Нора прижала ладонь к горящей от боли щеке, глотая злые слезы, пыталась выскользнуть из-под его ноги, но Варой уперся сильнее, аж ребра заскрипели. Потом раздалась знакомая ругань и смех пьяной толпы — Шмыга угодил первым ножом северянину в плечо.
— Давай, давай, ещё! — кричали ироды. — Бей северянскую тварь!
— Выреж ему яйца, хер ему выреж!
— Начальнику не понравится…
— Да все равно казнят, какая разница — с яйцами аль без!
— Да начальник и разбираться долго не будет — сам башню ему срубит…
— А ну заткнитесь, черти, под руку же болтаете, — рыкнул пьяный Шмыга.
Его уже шатало, как осину на ветру, рука дрожала, неровен час попадет ему куда не надо, и прощайся с рыжим… И тут Нора дернулась, вывернулась из-под сапога, вскочила, кинулась к своему северянину, заслонила собой.
— Не тронь!
— Дура, а ну свали…
— Я дочь лесника! — крикнула она так громко, как могла, что голос свой не узнала, даже мужики смеяться перестали, смотрели с пьяным любопытством. — Знаете лесника из Мельна? Он к вам ходил сюда, в Таронь, он с самим начальником дружбу водил, пил с ним из одной чарки, сидел за одним столом!
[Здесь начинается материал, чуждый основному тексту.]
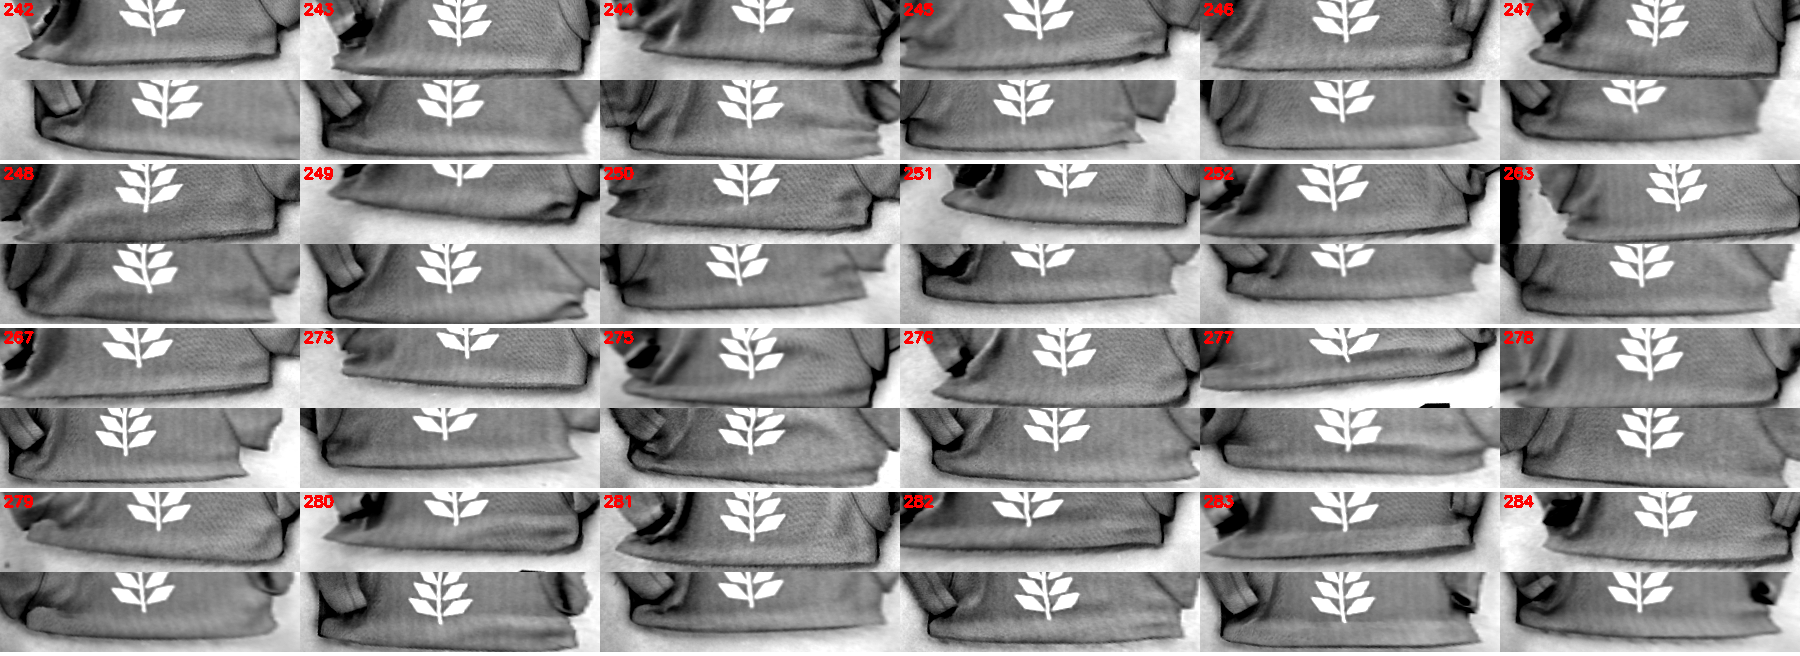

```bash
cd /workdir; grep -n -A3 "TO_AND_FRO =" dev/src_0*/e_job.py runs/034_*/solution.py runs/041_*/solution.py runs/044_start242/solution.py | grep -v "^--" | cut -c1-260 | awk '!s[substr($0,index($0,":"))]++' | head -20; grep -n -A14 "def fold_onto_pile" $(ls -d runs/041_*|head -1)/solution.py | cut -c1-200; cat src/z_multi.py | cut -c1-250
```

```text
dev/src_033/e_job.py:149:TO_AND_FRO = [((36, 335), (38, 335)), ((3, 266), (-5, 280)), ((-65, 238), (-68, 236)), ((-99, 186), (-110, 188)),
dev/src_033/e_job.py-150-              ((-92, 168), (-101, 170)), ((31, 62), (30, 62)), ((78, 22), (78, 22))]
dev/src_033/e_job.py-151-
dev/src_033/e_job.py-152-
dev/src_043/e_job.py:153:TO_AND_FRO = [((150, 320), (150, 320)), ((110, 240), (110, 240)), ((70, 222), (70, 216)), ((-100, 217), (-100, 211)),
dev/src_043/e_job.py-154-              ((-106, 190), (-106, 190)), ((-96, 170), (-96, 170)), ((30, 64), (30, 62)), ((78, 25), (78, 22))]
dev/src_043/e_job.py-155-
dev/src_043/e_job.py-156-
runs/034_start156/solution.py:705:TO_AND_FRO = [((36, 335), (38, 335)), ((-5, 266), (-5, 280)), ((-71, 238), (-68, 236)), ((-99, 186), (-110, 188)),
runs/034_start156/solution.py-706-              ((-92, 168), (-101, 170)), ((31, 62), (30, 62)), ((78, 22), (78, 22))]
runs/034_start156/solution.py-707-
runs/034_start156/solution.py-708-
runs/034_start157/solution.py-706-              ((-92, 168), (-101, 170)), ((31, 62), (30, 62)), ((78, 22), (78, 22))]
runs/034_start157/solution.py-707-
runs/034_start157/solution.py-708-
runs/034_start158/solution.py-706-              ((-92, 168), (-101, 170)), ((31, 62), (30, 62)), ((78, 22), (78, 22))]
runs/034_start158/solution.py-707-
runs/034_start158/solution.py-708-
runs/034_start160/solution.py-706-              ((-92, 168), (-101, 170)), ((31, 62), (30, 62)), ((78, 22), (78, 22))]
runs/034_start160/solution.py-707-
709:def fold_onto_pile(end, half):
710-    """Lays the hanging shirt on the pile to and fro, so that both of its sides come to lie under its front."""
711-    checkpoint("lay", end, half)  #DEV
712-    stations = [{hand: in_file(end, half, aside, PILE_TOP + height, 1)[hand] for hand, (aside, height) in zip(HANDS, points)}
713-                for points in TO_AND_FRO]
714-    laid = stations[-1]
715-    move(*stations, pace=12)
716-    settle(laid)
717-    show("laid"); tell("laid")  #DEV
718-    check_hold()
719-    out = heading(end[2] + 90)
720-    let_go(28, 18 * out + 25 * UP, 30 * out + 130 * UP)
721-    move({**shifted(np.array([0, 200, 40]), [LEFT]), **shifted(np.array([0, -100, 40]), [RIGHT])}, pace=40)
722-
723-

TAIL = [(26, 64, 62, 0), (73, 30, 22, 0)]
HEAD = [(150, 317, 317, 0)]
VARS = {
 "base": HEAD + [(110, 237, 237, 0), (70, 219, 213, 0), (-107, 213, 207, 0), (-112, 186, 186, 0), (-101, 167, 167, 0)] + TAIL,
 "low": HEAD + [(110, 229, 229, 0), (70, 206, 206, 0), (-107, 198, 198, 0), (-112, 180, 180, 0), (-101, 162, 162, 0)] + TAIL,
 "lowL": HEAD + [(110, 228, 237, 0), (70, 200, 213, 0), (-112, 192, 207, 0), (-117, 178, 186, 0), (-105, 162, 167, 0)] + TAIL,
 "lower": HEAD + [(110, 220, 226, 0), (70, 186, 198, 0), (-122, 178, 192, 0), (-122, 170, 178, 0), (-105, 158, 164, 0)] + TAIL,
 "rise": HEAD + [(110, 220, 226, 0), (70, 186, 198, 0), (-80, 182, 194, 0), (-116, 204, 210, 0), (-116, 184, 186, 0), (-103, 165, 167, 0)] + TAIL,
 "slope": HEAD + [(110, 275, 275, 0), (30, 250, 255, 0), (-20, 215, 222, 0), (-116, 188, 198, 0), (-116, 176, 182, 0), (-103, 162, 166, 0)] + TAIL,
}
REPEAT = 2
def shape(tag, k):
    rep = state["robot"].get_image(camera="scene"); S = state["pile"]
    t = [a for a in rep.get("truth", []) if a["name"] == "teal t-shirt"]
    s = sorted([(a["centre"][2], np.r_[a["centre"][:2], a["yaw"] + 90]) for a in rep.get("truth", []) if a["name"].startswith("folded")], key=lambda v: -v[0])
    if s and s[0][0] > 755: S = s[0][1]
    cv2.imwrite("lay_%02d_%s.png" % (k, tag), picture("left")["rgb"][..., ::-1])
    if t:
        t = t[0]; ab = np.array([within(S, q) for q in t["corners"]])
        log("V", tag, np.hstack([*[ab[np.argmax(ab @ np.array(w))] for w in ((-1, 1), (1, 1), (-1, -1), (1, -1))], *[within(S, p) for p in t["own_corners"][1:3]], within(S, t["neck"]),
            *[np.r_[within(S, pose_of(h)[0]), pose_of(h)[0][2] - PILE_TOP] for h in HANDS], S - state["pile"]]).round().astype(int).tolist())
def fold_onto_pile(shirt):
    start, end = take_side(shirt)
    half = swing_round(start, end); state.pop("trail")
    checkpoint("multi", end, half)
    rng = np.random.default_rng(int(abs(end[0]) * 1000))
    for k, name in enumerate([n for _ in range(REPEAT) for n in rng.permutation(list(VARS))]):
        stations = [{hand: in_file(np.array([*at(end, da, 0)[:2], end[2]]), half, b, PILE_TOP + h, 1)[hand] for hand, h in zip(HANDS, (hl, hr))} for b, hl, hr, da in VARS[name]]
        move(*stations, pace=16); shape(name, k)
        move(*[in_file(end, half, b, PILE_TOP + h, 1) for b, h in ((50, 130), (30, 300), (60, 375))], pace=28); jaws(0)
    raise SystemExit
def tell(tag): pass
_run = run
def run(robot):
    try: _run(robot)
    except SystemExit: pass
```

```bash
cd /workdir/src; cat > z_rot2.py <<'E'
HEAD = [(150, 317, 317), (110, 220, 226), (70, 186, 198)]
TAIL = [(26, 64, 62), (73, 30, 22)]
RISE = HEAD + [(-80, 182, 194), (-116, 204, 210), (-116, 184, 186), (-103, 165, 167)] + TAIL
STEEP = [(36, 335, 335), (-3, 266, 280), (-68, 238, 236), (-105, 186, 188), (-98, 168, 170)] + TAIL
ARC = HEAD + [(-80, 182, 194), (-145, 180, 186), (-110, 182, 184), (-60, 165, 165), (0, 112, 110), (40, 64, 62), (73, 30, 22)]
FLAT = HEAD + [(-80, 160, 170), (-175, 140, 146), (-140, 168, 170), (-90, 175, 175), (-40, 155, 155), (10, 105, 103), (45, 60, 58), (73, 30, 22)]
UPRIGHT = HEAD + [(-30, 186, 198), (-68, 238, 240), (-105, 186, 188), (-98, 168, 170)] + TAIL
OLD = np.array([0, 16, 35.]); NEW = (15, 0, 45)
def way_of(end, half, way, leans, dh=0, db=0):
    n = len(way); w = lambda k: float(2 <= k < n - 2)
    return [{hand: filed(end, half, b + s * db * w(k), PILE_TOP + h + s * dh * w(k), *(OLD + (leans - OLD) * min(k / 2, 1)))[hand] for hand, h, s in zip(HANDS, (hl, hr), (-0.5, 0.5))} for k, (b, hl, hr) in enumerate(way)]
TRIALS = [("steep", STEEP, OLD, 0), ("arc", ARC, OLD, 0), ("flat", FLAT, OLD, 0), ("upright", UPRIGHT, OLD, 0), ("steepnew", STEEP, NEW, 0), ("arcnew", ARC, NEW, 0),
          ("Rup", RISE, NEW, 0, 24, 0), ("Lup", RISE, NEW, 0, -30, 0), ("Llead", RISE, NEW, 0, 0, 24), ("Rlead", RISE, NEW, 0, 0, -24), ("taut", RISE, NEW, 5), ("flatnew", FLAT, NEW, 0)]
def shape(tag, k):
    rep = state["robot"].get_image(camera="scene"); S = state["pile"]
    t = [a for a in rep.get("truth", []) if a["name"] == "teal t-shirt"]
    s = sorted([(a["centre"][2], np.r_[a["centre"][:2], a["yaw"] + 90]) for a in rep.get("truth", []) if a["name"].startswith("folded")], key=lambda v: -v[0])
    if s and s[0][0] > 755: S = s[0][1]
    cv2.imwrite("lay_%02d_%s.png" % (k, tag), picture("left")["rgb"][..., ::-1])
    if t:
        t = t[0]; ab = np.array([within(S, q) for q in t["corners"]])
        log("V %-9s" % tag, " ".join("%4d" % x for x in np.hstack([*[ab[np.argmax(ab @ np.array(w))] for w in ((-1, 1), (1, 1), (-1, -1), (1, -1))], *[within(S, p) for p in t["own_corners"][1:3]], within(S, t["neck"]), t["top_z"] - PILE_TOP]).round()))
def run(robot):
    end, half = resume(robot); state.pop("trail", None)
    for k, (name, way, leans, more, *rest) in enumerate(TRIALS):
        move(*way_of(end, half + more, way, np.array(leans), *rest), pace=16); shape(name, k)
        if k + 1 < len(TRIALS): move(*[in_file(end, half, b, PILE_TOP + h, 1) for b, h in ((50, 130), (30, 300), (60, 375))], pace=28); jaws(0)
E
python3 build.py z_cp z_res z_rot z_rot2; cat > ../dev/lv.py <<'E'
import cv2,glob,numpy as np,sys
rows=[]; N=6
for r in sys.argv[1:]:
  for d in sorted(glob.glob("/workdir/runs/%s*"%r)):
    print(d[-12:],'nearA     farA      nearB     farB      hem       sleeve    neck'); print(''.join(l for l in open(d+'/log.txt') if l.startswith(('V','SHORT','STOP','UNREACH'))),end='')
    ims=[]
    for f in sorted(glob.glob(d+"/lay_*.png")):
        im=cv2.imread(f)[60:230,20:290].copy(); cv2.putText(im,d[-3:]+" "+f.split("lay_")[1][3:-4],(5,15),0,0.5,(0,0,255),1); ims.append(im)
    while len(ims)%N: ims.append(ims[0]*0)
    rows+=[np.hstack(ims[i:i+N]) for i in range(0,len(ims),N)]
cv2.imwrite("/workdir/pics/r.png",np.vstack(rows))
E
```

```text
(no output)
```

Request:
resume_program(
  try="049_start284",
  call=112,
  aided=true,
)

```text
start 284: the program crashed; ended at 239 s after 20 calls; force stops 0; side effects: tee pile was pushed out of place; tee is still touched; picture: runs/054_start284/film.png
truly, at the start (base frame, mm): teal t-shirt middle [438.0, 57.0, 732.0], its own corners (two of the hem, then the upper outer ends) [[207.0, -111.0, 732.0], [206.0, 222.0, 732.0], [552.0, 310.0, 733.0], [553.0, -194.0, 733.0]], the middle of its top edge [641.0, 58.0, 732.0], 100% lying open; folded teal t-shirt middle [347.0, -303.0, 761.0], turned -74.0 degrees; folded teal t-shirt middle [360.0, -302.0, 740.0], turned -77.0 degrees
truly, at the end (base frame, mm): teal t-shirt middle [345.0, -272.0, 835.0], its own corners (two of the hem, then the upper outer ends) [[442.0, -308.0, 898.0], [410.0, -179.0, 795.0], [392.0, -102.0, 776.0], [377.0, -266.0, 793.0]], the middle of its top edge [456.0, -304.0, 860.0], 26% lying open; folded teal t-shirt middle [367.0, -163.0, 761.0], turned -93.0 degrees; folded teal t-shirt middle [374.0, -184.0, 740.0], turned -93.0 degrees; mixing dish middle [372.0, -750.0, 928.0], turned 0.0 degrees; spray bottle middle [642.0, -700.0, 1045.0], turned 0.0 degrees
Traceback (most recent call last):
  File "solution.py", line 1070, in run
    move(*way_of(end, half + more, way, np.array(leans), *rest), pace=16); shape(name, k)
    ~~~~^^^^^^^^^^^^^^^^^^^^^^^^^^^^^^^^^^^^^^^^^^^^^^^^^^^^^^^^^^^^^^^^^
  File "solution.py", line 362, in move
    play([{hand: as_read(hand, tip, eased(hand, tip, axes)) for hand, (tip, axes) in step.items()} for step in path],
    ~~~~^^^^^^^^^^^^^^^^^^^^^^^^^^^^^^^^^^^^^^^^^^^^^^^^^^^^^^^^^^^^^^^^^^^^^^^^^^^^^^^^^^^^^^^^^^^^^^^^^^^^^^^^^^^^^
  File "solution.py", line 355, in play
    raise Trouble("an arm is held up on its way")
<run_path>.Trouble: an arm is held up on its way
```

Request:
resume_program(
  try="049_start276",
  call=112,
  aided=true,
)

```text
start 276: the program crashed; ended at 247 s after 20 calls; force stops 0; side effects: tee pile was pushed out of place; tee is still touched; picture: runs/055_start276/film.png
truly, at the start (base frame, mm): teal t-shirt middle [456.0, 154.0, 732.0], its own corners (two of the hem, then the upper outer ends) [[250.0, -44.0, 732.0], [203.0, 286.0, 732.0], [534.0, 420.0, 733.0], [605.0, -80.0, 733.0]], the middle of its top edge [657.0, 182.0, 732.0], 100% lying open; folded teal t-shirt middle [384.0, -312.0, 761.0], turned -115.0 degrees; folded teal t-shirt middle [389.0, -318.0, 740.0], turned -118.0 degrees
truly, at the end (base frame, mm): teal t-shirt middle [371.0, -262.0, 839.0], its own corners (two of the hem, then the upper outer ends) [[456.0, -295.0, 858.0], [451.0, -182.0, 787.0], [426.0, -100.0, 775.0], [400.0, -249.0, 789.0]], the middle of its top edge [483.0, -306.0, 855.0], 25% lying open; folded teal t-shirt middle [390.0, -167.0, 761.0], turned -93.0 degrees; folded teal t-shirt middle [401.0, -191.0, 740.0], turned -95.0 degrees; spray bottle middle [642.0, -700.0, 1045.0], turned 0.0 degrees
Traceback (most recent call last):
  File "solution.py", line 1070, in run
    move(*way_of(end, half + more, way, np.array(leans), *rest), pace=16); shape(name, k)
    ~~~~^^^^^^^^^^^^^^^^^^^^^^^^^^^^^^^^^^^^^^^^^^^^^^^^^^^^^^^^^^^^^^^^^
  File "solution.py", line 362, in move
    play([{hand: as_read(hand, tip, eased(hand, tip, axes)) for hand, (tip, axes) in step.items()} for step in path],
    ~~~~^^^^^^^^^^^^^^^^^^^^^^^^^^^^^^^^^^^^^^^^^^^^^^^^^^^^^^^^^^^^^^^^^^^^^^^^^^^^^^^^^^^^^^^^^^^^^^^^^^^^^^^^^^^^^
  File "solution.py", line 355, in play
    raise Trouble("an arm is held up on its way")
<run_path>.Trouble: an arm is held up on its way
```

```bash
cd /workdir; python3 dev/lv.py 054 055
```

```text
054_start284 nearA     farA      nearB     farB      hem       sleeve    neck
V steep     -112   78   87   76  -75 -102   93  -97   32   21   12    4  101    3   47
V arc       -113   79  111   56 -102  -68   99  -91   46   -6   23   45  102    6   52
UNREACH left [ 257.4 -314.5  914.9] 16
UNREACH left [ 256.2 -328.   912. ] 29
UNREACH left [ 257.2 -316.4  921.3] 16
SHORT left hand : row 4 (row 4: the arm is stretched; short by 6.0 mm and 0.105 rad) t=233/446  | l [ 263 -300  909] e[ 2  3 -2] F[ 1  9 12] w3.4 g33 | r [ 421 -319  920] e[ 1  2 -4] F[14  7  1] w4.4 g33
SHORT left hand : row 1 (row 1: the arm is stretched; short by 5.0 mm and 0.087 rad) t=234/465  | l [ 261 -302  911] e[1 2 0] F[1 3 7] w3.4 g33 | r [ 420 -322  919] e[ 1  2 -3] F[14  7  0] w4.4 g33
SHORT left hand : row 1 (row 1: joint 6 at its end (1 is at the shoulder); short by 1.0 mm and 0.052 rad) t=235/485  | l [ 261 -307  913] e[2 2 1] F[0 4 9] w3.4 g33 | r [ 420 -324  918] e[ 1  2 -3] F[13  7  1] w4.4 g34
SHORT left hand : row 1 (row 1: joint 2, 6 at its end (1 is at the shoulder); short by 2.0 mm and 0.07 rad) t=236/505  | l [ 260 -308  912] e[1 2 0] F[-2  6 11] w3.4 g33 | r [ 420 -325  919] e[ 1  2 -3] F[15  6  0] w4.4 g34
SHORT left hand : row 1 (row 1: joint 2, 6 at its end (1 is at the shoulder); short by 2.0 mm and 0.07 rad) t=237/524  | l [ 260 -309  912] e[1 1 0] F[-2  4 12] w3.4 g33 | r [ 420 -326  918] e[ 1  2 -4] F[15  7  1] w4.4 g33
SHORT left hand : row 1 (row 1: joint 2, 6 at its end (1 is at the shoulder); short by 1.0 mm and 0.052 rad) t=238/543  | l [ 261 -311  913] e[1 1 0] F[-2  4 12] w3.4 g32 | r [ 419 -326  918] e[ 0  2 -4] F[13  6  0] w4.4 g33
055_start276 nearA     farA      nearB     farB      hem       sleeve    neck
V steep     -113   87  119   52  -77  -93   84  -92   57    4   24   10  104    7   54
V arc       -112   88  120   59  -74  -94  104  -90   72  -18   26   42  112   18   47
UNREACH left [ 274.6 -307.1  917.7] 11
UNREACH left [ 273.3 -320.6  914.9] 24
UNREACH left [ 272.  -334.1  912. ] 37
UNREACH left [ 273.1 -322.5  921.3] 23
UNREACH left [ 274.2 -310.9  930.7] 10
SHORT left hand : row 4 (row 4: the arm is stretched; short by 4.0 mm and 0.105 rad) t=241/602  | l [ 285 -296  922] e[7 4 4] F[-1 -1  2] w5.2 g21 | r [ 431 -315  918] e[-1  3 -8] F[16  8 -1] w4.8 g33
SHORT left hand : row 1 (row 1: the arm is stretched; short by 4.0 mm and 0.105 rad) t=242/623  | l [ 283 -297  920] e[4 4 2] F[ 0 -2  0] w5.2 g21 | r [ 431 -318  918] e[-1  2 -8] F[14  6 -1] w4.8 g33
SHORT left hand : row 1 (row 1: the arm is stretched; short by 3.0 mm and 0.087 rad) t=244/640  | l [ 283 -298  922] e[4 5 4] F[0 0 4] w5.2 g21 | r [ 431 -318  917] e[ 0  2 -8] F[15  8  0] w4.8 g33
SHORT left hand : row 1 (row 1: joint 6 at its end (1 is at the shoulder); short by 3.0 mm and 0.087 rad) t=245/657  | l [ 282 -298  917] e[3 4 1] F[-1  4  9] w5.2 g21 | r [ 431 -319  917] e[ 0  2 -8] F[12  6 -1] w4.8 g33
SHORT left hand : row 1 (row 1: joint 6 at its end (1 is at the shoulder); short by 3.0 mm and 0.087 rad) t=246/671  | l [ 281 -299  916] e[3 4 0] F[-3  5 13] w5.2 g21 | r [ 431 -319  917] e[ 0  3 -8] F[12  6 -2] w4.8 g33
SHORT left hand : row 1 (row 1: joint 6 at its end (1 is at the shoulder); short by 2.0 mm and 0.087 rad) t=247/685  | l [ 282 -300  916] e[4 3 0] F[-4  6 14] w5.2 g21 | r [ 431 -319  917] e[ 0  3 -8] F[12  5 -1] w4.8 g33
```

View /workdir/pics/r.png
Много кого из вас начальник так привечал?!
Шмыга прищурено глядел на нее, но нож опустил.
— Эт… Варой… Правда что ли? — спросил он.
— Слушай больше, — тот махнул рукой, но даже не встал, чтобы ее оттащить, только сидел и как-то странно ухмылялся.
И тут в ней вдруг что-то повернулось, как ключик в замочной скважине, будто затвердело что-то внутри на миг. Нора ухмыльнулась ухмылкой одноглазого и посмотрела на Шмыгу.
— Давай, кидай нож, потом прознаешь правда или нет. Поглядишь, как начальник с тобой обойдется, за то, что ты дочку его друга обидел…
Шмыга пожевал губами, повертел нож в руке, потом досадливо кинул его в стену.
— Да чтоб тебя… Варой! Убери ее к чертям, весь задор в пыль!
— Нет! — закричала Нора, снова чувствуя себя маленькой мышкой. — Не трогайте его! Пожалуйста!..
Варой лениво поднялся со стула и направился к ней, но замер на пол пути, когда в зале раздалось зычное:
— Вы что тут творите, черти?!
На пороге стоял высокий грузный человек, с черной гривой волос и густой бородой в белых прожилках седины, он глядел грозно и зло, держа ладонь у рукояти меча, на его плечах покоился шерстяной плащ, а под ним добротный камзол с широким, красивым поясом. Все мужики замерли и затихли при виде него, молчал даже Варой, а Шмыга и вовсе вдруг сделался маленьким и незаметным.